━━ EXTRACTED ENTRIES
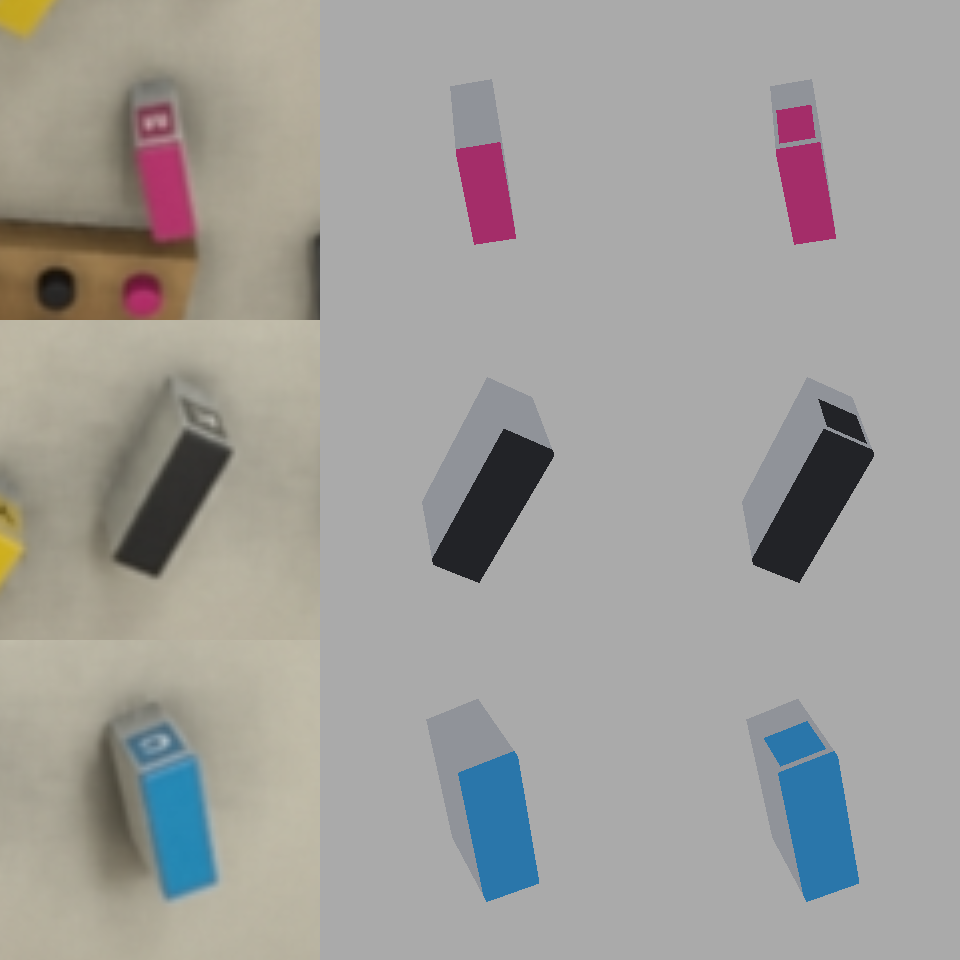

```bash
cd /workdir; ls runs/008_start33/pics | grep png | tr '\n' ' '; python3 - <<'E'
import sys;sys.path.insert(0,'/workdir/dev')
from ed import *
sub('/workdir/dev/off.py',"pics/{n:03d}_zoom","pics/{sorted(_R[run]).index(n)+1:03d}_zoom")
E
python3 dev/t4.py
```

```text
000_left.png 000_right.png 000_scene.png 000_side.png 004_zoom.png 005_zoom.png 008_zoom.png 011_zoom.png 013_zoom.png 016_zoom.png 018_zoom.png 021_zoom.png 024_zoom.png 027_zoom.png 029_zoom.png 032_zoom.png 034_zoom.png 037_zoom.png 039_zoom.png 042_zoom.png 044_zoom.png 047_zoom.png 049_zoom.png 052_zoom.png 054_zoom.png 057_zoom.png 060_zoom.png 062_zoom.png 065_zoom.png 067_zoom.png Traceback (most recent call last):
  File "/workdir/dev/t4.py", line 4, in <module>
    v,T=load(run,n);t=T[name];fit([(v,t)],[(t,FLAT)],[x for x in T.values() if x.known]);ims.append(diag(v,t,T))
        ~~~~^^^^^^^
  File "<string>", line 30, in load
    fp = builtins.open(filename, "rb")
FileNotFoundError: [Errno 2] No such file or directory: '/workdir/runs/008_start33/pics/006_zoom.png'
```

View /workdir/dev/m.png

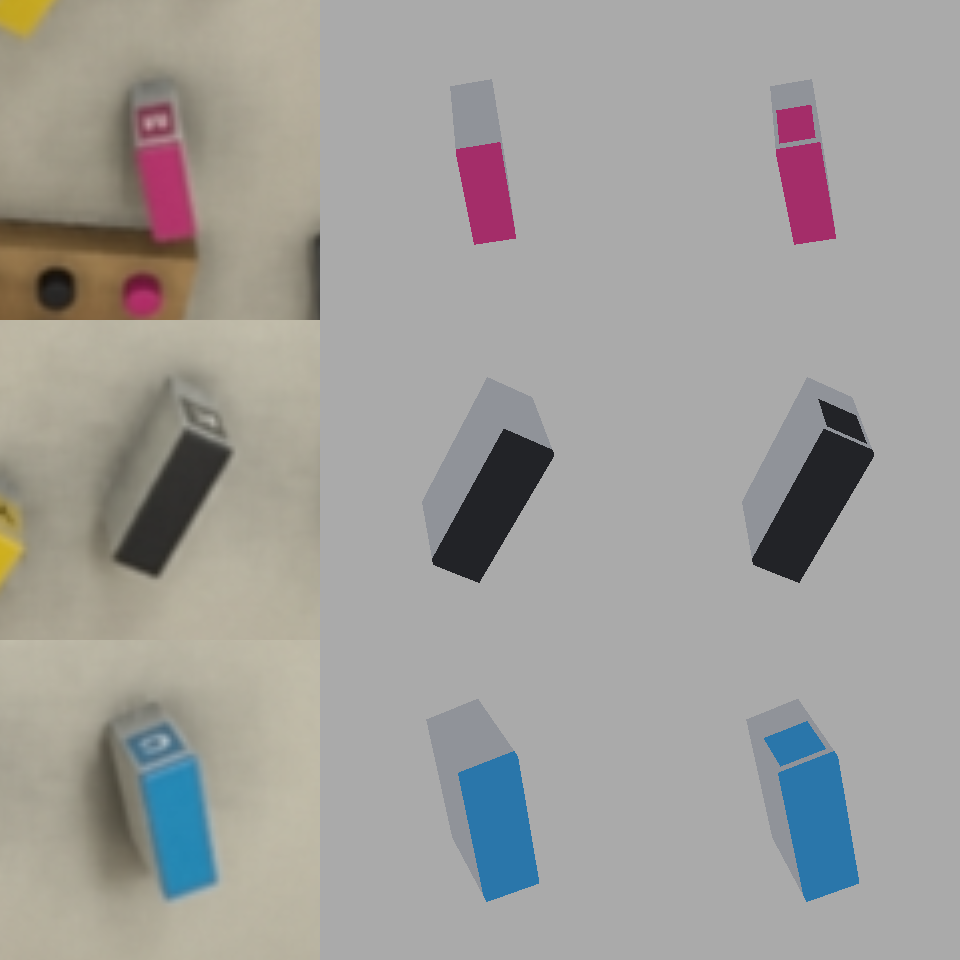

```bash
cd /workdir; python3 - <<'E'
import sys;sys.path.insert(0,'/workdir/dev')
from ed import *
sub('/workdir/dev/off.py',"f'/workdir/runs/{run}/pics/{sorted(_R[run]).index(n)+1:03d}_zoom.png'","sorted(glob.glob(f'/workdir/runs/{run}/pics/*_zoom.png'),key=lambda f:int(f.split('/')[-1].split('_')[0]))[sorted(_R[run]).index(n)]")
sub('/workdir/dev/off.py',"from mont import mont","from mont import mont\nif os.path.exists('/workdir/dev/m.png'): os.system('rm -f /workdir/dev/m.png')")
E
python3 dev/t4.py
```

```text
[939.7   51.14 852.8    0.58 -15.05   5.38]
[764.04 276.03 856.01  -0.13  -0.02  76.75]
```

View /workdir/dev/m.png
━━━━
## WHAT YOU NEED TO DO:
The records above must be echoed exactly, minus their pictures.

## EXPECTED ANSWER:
```bash
cd /workdir; ls runs/008_start33/pics | grep png | tr '\n' ' '; python3 - <<'E'
import sys;sys.path.insert(0,'/workdir/dev')
from ed import *
sub('/workdir/dev/off.py',"pics/{n:03d}_zoom","pics/{sorted(_R[run]).index(n)+1:03d}_zoom")
E
python3 dev/t4.py
```

```text
000_left.png 000_right.png 000_scene.png 000_side.png 004_zoom.png 005_zoom.png 008_zoom.png 011_zoom.png 013_zoom.png 016_zoom.png 018_zoom.png 021_zoom.png 024_zoom.png 027_zoom.png 029_zoom.png 032_zoom.png 034_zoom.png 037_zoom.png 039_zoom.png 042_zoom.png 044_zoom.png 047_zoom.png 049_zoom.png 052_zoom.png 054_zoom.png 057_zoom.png 060_zoom.png 062_zoom.png 065_zoom.png 067_zoom.png Traceback (most recent call last):
  File "/workdir/dev/t4.py", line 4, in <module>
    v,T=load(run,n);t=T[name];fit([(v,t)],[(t,FLAT)],[x for x in T.values() if x.known]);ims.append(diag(v,t,T))
        ~~~~^^^^^^^
  File "<string>", line 30, in load
    fp = builtins.open(filename, "rb")
FileNotFoundError: [Errno 2] No such file or directory: '/workdir/runs/008_start33/pics/006_zoom.png'
```

View /workdir/dev/m.png


```bash
cd /workdir; python3 - <<'E'
import sys;sys.path.insert(0,'/workdir/dev')
from ed import *
sub('/workdir/dev/off.py',"f'/workdir/runs/{run}/pics/{sorted(_R[run]).index(n)+1:03d}_zoom.png'","sorted(glob.glob(f'/workdir/runs/{run}/pics/*_zoom.png'),key=lambda f:int(f.split('/')[-1].split('_')[0]))[sorted(_R[run]).index(n)]")
sub('/workdir/dev/off.py',"from mont import mont","from mont import mont\nif os.path.exists('/workdir/dev/m.png'): os.system('rm -f /workdir/dev/m.png')")
E
python3 dev/t4.py
```

```text
[939.7   51.14 852.8    0.58 -15.05   5.38]
[764.04 276.03 856.01  -0.13  -0.02  76.75]
```

View /workdir/dev/m.png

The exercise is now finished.